Bild: Hier kämpfte sie noch für die Sommerspiele 2020: Mehriban Alijewa.
Mehriban Alijewa freut sich schon. Sie ist die erste Frau im Staate
Aserbaidschan, verheiratet mit dem Präsidenten Ilham Alijew. Fast
wöchentlich lässt sie sich von ihrem Sportminister, Asad Rachimow, darüber
informieren, wie es mit den Europaspielen vorangeht. Ob alles läuft beim
Bau des neuen Nationalstadions in Baku und all der anderen kostspieligen
Sporttempel.
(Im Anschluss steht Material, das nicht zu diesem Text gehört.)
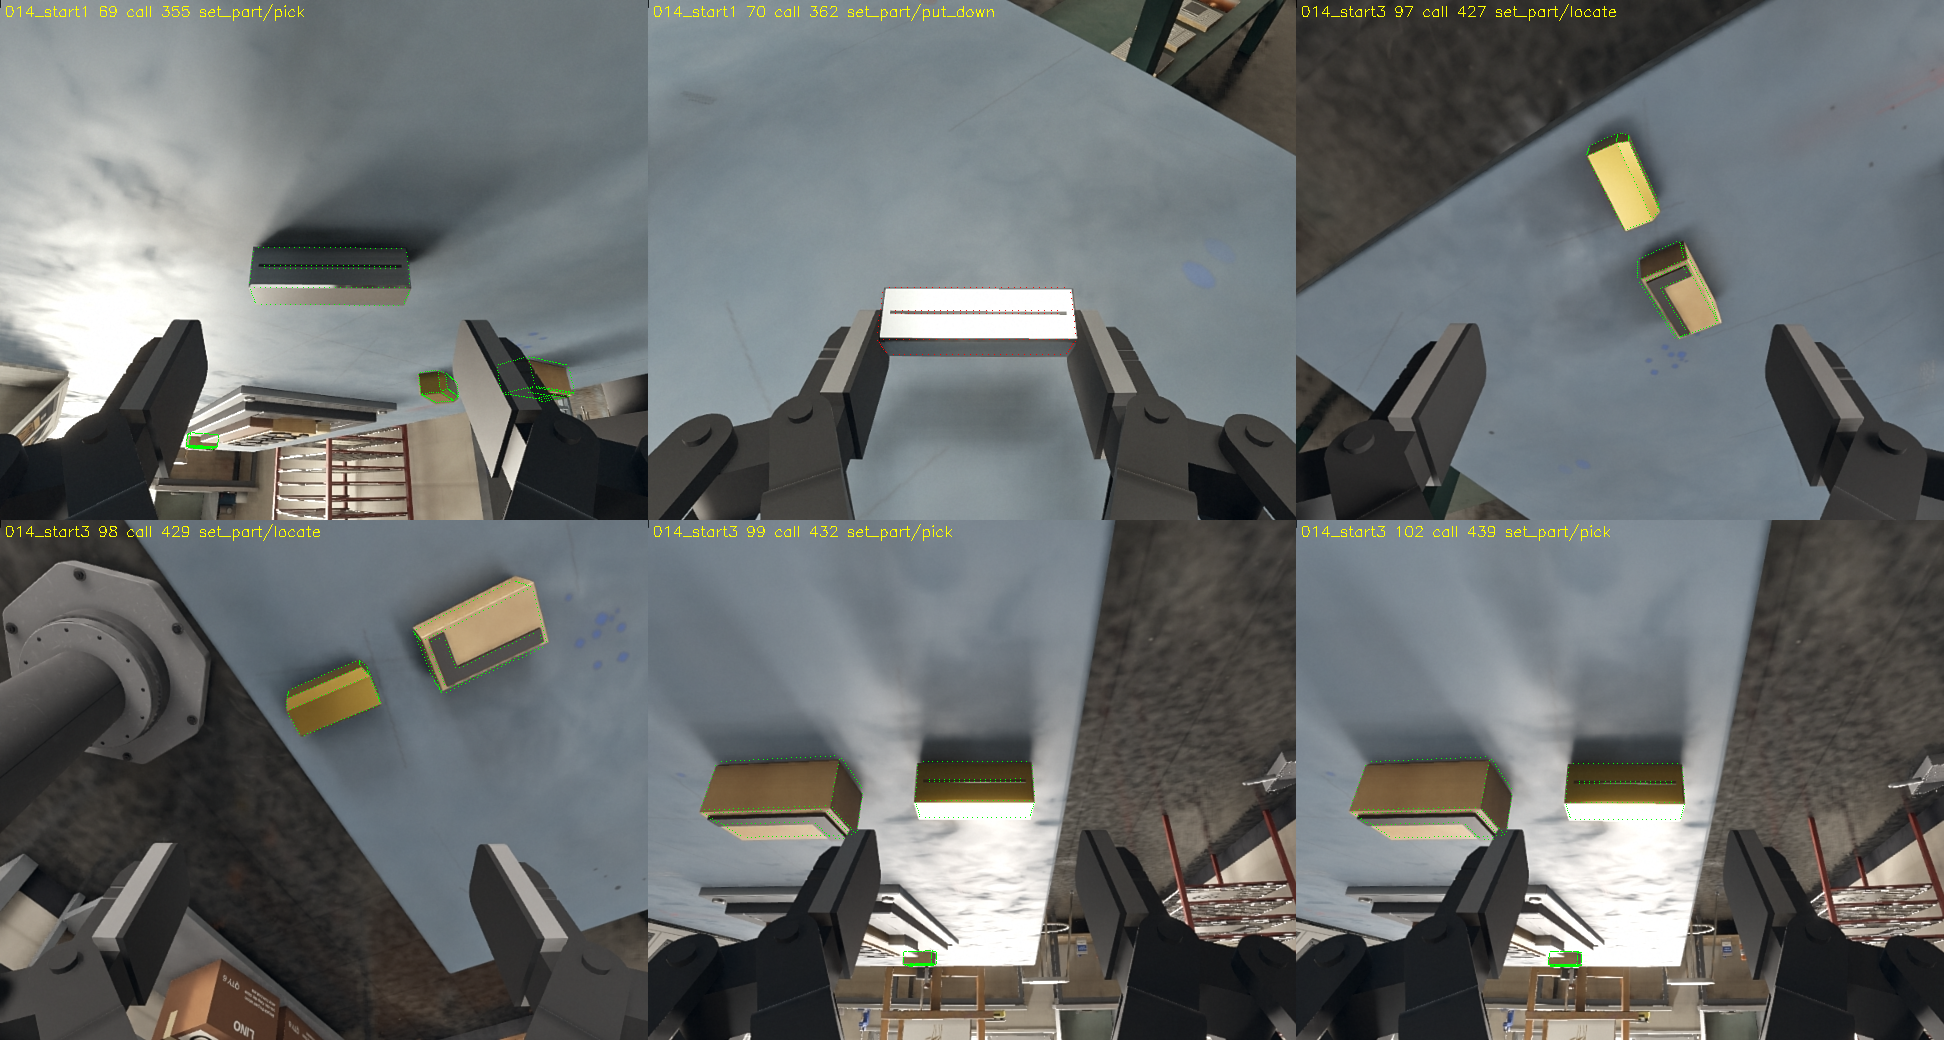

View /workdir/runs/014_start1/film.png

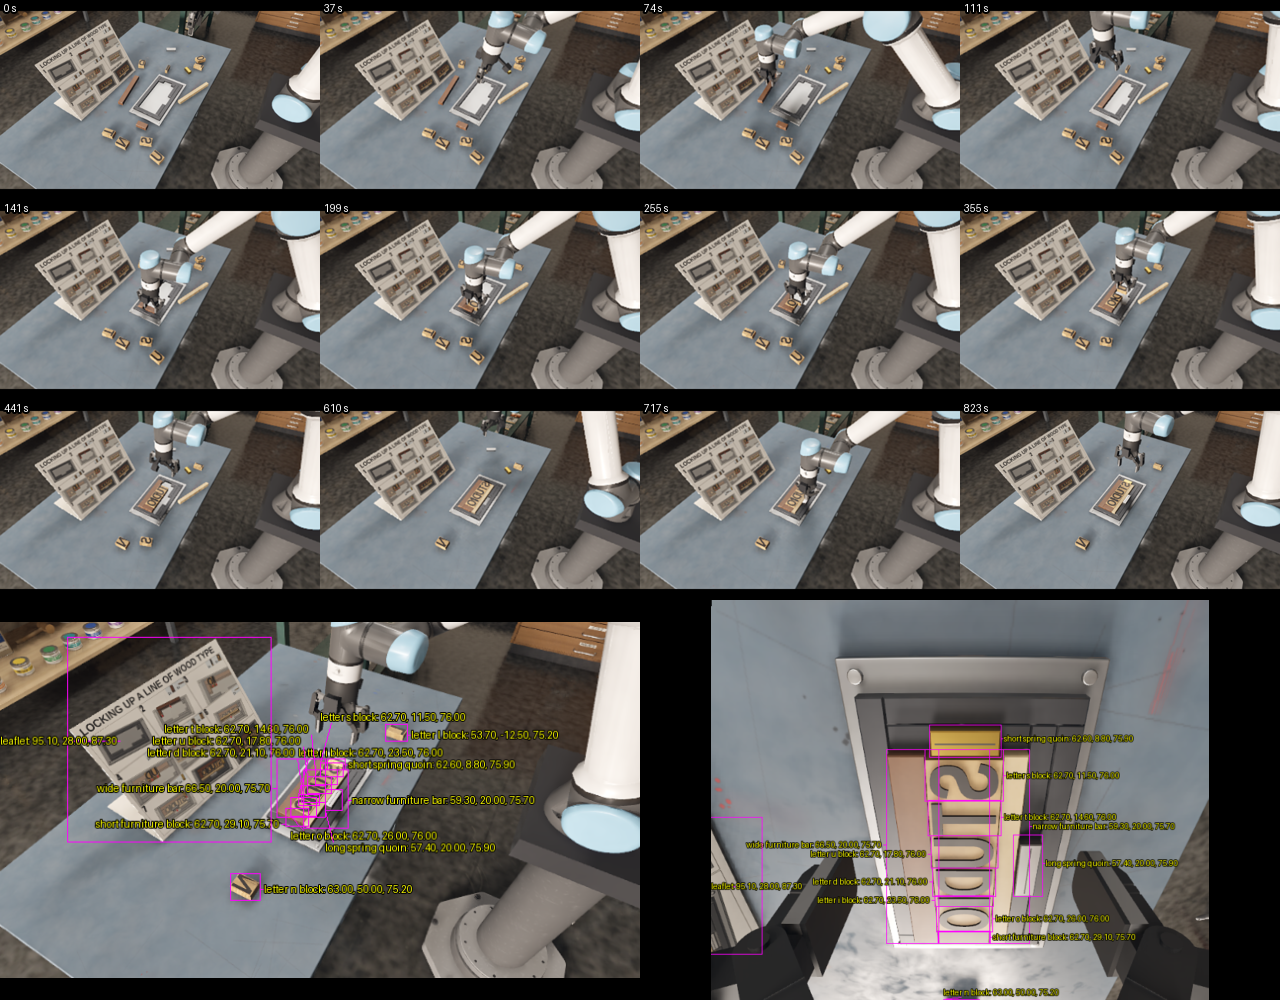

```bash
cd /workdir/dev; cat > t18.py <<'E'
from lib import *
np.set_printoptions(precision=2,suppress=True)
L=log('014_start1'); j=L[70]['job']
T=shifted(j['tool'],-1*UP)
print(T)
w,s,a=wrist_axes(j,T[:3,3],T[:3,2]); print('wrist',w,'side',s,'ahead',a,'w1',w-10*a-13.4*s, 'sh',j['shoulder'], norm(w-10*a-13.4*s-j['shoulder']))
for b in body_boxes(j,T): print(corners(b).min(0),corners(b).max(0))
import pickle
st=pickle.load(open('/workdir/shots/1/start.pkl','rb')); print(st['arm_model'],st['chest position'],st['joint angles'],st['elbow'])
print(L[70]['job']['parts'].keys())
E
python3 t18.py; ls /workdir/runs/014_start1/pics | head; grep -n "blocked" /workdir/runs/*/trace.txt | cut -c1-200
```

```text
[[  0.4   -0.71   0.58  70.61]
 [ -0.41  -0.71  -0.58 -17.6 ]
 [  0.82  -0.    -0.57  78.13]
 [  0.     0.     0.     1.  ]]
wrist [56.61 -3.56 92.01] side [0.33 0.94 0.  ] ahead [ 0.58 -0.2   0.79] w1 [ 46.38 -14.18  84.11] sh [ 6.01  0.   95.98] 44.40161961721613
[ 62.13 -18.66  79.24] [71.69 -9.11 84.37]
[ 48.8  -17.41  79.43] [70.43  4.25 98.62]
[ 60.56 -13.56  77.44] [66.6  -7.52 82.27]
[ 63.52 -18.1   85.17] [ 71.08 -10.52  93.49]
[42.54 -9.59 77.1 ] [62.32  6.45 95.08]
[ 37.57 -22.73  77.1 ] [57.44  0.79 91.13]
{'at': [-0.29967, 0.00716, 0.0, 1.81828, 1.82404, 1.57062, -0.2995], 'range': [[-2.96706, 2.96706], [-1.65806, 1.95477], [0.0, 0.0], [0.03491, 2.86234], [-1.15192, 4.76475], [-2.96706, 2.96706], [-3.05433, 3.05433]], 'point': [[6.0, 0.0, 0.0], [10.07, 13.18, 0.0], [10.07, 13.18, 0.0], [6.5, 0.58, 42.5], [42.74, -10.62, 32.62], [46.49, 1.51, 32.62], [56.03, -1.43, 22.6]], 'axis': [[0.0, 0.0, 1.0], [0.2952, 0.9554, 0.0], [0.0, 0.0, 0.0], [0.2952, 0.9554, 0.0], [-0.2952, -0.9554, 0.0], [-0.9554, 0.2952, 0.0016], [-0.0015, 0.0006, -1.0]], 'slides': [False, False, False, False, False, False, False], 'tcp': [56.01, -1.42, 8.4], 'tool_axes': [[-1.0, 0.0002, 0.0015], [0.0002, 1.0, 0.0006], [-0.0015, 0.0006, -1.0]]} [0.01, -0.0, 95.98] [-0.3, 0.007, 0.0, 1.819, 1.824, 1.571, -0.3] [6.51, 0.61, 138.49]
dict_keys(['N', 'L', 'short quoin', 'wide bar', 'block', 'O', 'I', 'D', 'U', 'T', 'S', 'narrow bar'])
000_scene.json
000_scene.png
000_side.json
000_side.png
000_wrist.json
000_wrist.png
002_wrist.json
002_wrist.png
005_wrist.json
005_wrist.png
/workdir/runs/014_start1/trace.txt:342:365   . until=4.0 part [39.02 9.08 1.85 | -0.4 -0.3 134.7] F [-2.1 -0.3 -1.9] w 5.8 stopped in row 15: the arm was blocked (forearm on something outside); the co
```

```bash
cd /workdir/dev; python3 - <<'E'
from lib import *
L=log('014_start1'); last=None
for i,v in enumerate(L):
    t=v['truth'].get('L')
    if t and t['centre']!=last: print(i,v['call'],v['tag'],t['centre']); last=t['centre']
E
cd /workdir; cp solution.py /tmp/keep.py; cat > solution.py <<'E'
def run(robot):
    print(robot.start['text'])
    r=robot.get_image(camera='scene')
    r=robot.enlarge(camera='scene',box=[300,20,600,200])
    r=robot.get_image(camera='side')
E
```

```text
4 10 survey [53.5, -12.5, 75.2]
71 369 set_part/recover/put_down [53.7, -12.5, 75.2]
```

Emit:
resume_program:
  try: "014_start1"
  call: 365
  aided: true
Es wird natürlich „großartig“ werden kommenden Juni,
„fantastisch“ und „bahnbrechend“, wenn Frau Alijewa und ihre Familie dem
großen, fernen Europa seine ersten Olympischen Kontinentalspiele schenken.
Mehriban Alijewa repräsentiert das neue, das neureiche Aserbaidschan. Hier
am Kaspischen Meer, Tausende Kilometer entfernt von Mitteleuropa, sprudelt
das Öl, und riesige Gasvorkommen zapft man auch seit einigen Jahren an.
Gelenkt wird das muslimische Land von den Alijews, quasi feudalistisch. Der
erste Präsident von Aserbaidschan hieß gleichfalls Alijew, Heidar Alijew.
Er war der Vater des jetzigen Präsidenten.
Die Dynastie der Alijews hat so ziemlich alles im Griff: das Business, die
Politik und den Sport. Im Nationalen Olympischen Komitee, NOK, sitzen
gleich vier Alijews, das First Couple hat die Führung inne im Zirkel der
Sportfunktionäre. Sportverrückt sei das Land, „multikulturell und offen“,
versprechen die Alijews und verschweigen dabei, dass die Menschenrechte
einen schweren Stand in Aserbaidschan haben und auch der Konflikt um
Berg-Karabach, wo sich Armenier und Aserbaidschaner bekriegen,
problematisch ist.
Alles Mögliche hat in den vergangenen Jahren schon in Aserbaidschan
stattgefunden, die U17-Weltmeisterschaft der Fußballfrauen, die WM der
Sportgymnastinnen und die Radrundfahrt Tour de Azerbaijan. Künftig wird es
sogar einen Formel-1-Grand-Prix geben, 2016 die Spiele der islamischen
Solidarität und 2020 ein EM-Viertelfinale. Nur mit der Bewerbung um
Olympische Spiele hat es bislang noch nicht geklappt.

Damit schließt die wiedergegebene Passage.